Ni hablar de machos y mulas. Es cosa de ver los cientos de piaras camino al Aconcagua, una tras otra, buscando una altura extrema, con escasez de oxígeno y bajísimas temperaturas. O una mirada a nuestra historia, cuando a principios del siglo XX, una gran mayoría del mundo arriero andino se dedicaba al paso cordillerano, buscando el atravieso de la frontera en elegantes carruajes. También subiendo o bajando difíciles senderos buscando ganado en el trabajo de veranadas, detrás de novillos cerrucos, cabras de altura o yeguas de cría. Si bien la especie se da de manera natural, los avezados ganaderos crían los burros crianceros al pie de la yegua, originando potros burros yegüeros.

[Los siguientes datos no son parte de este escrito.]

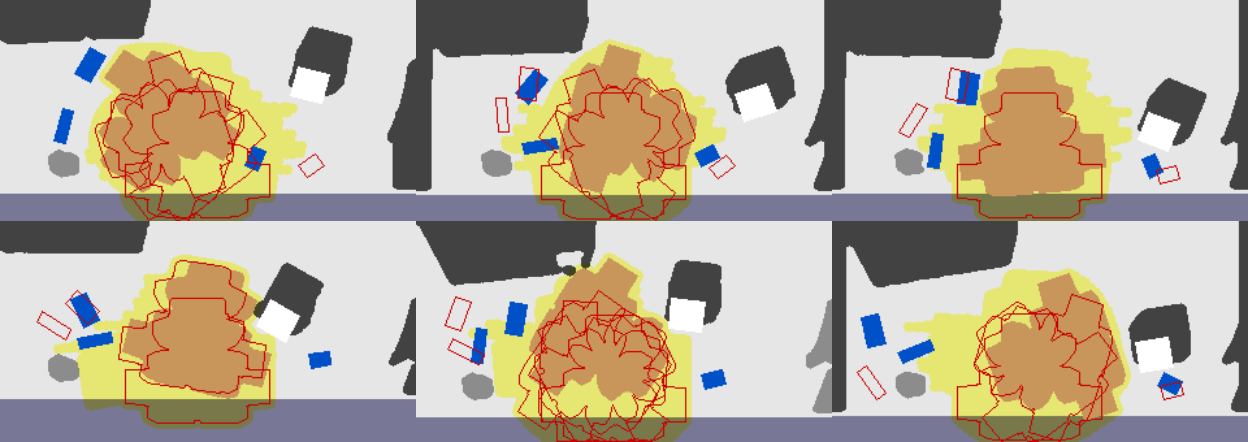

El interés de los criadores, especialmente de cordillera, en cruzar dos especies diferentes como burros y caballos, es obtener una amalgama de características que superen a ambos tipos por separado. Se habla de un agarre superior en el paso de angostos senderos que miran los precipicios, resistencia a los climas de altura, mansedumbre bajo condiciones extremas, fuerte, resistente y mayor independencia. El profesor Eduardo Porte, de la Facultad de Ciencias Agrarias y Forestales de la Universidad de Chile, especialista en ganado de carne y jurado nacional de caballo corralero chileno, describía dichas cruzas y, al menos yo, por vez primera escuchaba hablar de los olvidados burdéganos.
Los núcleos celulares de caballos poseen 64 pares de cromosomas, mientras los burros sólo 62, originando mulas de 63, lo que los hace estériles. Palmita, experto criancero de estas cruzas en la localidad de Uspallata, recomienda castrar los machos pues su esterilidad no significa falta de libido, y el manejo se complejiza con mulos enteros. En las tierras allende Los Andes, existen muchas historias y misterios respecto a estos animales y, en noches de luna con mate y picada, se suelta la lengua y no falta el enigmático relato de la mula preñada, obviamente carente de fiabilidad, pero a ese gaucho no se le movió un pelo y ni siquiera carraspeó.
La noche invitaba a la magia, esa del límite de creencias pero que el ambiente ayuda. Unos leves roznidos de los mulares del galpón hacen calentar la sangre, especialmente cuando se empinan y bajan unos atados de pasto que manejan los gauchos sobre unas varas que hacen de techo. Un sistema muy particular, que ayuda a mantener oreada la alfalfa y alejada del polvo del suelo. Cual experto en mulares, sin serlo, le consulto a Palmita si posee burdéganos. Ahí deja el mate y me explica las razones por las que no cría, sin embargo, mantiene algunos, entre el rebaño de 180 mulares, que maneja en corrales, fuera de los 120 de cerro destinados a la cría.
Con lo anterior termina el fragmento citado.